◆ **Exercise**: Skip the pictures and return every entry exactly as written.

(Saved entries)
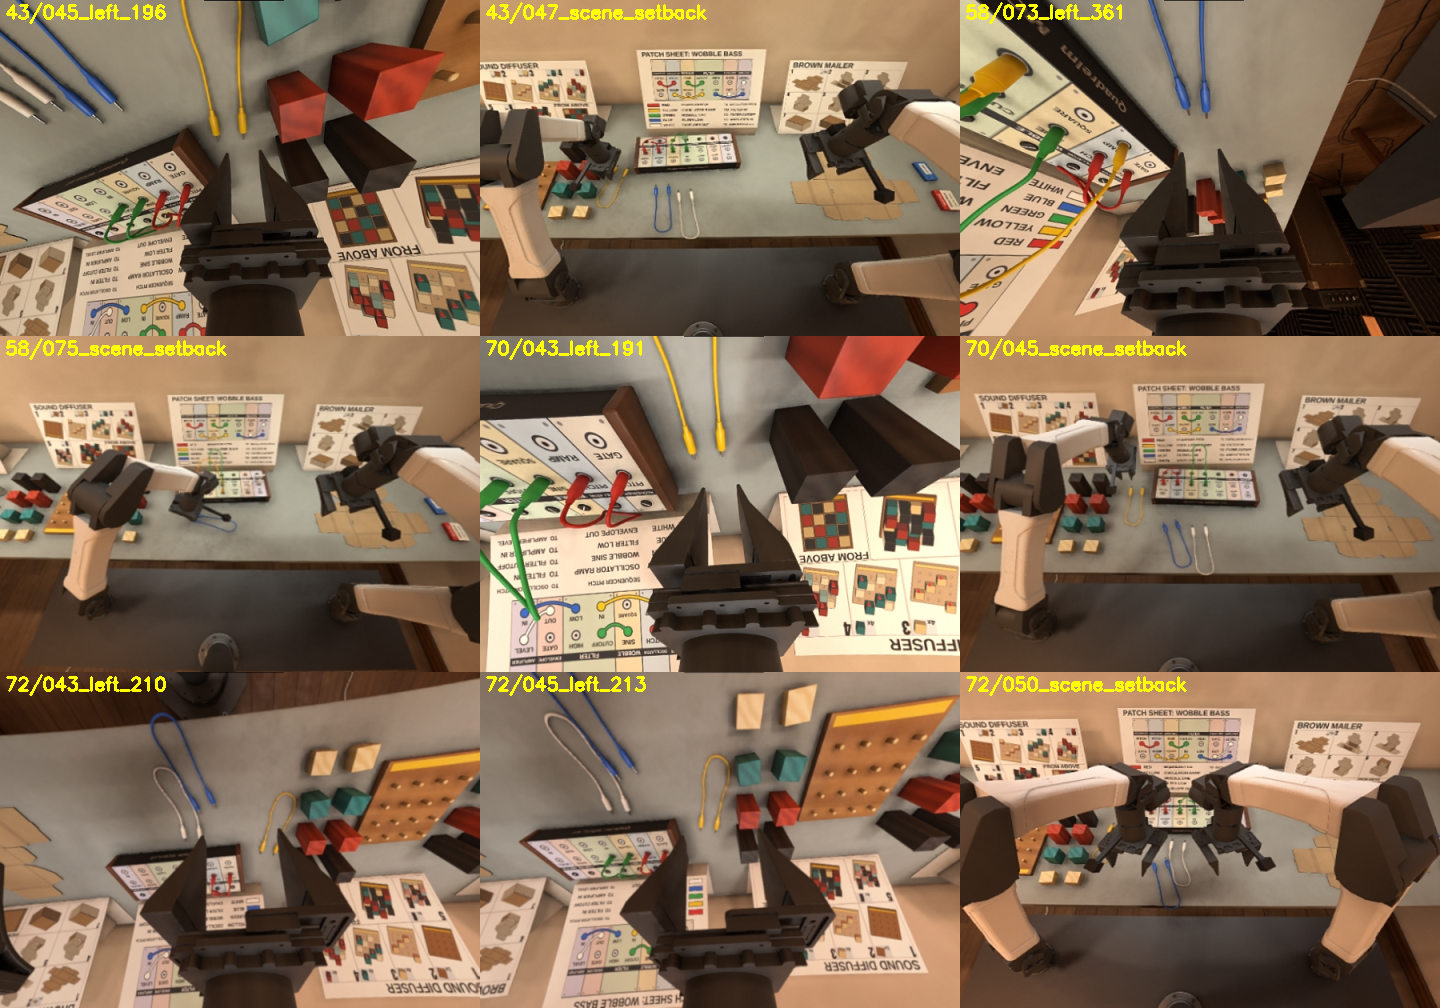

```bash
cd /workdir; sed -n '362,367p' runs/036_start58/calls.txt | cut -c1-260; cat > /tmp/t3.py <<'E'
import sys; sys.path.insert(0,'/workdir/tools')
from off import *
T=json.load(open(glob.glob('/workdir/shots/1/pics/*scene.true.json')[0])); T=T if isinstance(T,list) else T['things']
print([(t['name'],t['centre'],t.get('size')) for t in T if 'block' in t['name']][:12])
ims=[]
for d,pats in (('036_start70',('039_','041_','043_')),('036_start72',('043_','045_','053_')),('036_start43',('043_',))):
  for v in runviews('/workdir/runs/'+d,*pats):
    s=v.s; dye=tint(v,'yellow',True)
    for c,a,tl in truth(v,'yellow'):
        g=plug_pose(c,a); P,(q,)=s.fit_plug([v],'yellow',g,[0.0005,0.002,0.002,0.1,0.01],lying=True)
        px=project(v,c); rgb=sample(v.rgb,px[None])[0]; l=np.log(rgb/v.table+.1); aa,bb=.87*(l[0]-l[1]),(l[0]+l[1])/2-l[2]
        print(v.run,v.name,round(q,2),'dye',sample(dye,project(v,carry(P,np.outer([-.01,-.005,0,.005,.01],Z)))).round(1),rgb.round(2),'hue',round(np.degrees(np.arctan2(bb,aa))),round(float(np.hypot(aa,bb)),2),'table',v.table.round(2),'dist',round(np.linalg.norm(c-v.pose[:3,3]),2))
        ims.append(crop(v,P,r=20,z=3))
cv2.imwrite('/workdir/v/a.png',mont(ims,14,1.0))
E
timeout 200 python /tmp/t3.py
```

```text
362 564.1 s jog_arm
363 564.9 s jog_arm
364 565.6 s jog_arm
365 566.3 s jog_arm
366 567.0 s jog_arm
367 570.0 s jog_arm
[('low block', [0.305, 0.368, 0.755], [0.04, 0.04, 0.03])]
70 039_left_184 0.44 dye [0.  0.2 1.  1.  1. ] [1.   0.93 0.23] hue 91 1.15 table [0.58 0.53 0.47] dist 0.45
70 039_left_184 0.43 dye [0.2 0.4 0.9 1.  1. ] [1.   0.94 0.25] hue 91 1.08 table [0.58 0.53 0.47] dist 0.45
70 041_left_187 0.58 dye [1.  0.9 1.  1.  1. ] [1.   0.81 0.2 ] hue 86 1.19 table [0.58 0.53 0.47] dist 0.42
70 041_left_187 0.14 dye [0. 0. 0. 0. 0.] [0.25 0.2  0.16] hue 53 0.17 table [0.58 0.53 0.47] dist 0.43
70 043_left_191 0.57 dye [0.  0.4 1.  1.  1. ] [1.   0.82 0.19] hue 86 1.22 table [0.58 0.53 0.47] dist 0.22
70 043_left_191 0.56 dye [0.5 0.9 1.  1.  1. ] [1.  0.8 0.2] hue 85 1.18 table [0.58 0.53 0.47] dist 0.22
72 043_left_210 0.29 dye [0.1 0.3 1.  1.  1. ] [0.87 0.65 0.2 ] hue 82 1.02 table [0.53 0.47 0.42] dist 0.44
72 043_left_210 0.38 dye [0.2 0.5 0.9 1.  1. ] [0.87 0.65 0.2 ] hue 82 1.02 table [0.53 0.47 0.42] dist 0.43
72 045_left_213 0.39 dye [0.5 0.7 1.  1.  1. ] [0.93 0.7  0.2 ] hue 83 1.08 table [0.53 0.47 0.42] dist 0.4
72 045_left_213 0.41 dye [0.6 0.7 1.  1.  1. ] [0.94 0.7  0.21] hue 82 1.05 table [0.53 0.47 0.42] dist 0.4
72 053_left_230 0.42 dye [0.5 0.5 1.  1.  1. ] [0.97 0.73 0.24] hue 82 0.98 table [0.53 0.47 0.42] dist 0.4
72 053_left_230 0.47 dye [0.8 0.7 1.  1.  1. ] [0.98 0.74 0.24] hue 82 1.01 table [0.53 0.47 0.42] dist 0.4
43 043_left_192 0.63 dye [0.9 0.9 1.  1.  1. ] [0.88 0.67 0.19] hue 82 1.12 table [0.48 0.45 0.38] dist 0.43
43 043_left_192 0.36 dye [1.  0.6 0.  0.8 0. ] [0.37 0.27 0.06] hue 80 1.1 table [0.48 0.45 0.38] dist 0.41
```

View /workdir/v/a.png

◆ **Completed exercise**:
```bash
cd /workdir; sed -n '362,367p' runs/036_start58/calls.txt | cut -c1-260; cat > /tmp/t3.py <<'E'
import sys; sys.path.insert(0,'/workdir/tools')
from off import *
T=json.load(open(glob.glob('/workdir/shots/1/pics/*scene.true.json')[0])); T=T if isinstance(T,list) else T['things']
print([(t['name'],t['centre'],t.get('size')) for t in T if 'block' in t['name']][:12])
ims=[]
for d,pats in (('036_start70',('039_','041_','043_')),('036_start72',('043_','045_','053_')),('036_start43',('043_',))):
  for v in runviews('/workdir/runs/'+d,*pats):
    s=v.s; dye=tint(v,'yellow',True)
    for c,a,tl in truth(v,'yellow'):
        g=plug_pose(c,a); P,(q,)=s.fit_plug([v],'yellow',g,[0.0005,0.002,0.002,0.1,0.01],lying=True)
        px=project(v,c); rgb=sample(v.rgb,px[None])[0]; l=np.log(rgb/v.table+.1); aa,bb=.87*(l[0]-l[1]),(l[0]+l[1])/2-l[2]
        print(v.run,v.name,round(q,2),'dye',sample(dye,project(v,carry(P,np.outer([-.01,-.005,0,.005,.01],Z)))).round(1),rgb.round(2),'hue',round(np.degrees(np.arctan2(bb,aa))),round(float(np.hypot(aa,bb)),2),'table',v.table.round(2),'dist',round(np.linalg.norm(c-v.pose[:3,3]),2))
        ims.append(crop(v,P,r=20,z=3))
cv2.imwrite('/workdir/v/a.png',mont(ims,14,1.0))
E
timeout 200 python /tmp/t3.py
```

```text
362 564.1 s jog_arm
363 564.9 s jog_arm
364 565.6 s jog_arm
365 566.3 s jog_arm
366 567.0 s jog_arm
367 570.0 s jog_arm
[('low block', [0.305, 0.368, 0.755], [0.04, 0.04, 0.03])]
70 039_left_184 0.44 dye [0.  0.2 1.  1.  1. ] [1.   0.93 0.23] hue 91 1.15 table [0.58 0.53 0.47] dist 0.45
70 039_left_184 0.43 dye [0.2 0.4 0.9 1.  1. ] [1.   0.94 0.25] hue 91 1.08 table [0.58 0.53 0.47] dist 0.45
70 041_left_187 0.58 dye [1.  0.9 1.  1.  1. ] [1.   0.81 0.2 ] hue 86 1.19 table [0.58 0.53 0.47] dist 0.42
70 041_left_187 0.14 dye [0. 0. 0. 0. 0.] [0.25 0.2  0.16] hue 53 0.17 table [0.58 0.53 0.47] dist 0.43
70 043_left_191 0.57 dye [0.  0.4 1.  1.  1. ] [1.   0.82 0.19] hue 86 1.22 table [0.58 0.53 0.47] dist 0.22
70 043_left_191 0.56 dye [0.5 0.9 1.  1.  1. ] [1.  0.8 0.2] hue 85 1.18 table [0.58 0.53 0.47] dist 0.22
72 043_left_210 0.29 dye [0.1 0.3 1.  1.  1. ] [0.87 0.65 0.2 ] hue 82 1.02 table [0.53 0.47 0.42] dist 0.44
72 043_left_210 0.38 dye [0.2 0.5 0.9 1.  1. ] [0.87 0.65 0.2 ] hue 82 1.02 table [0.53 0.47 0.42] dist 0.43
72 045_left_213 0.39 dye [0.5 0.7 1.  1.  1. ] [0.93 0.7  0.2 ] hue 83 1.08 table [0.53 0.47 0.42] dist 0.4
72 045_left_213 0.41 dye [0.6 0.7 1.  1.  1. ] [0.94 0.7  0.21] hue 82 1.05 table [0.53 0.47 0.42] dist 0.4
72 053_left_230 0.42 dye [0.5 0.5 1.  1.  1. ] [0.97 0.73 0.24] hue 82 0.98 table [0.53 0.47 0.42] dist 0.4
72 053_left_230 0.47 dye [0.8 0.7 1.  1.  1. ] [0.98 0.74 0.24] hue 82 1.01 table [0.53 0.47 0.42] dist 0.4
43 043_left_192 0.63 dye [0.9 0.9 1.  1.  1. ] [0.88 0.67 0.19] hue 82 1.12 table [0.48 0.45 0.38] dist 0.43
43 043_left_192 0.36 dye [1.  0.6 0.  0.8 0. ] [0.37 0.27 0.06] hue 80 1.1 table [0.48 0.45 0.38] dist 0.41
```

View /workdir/v/a.png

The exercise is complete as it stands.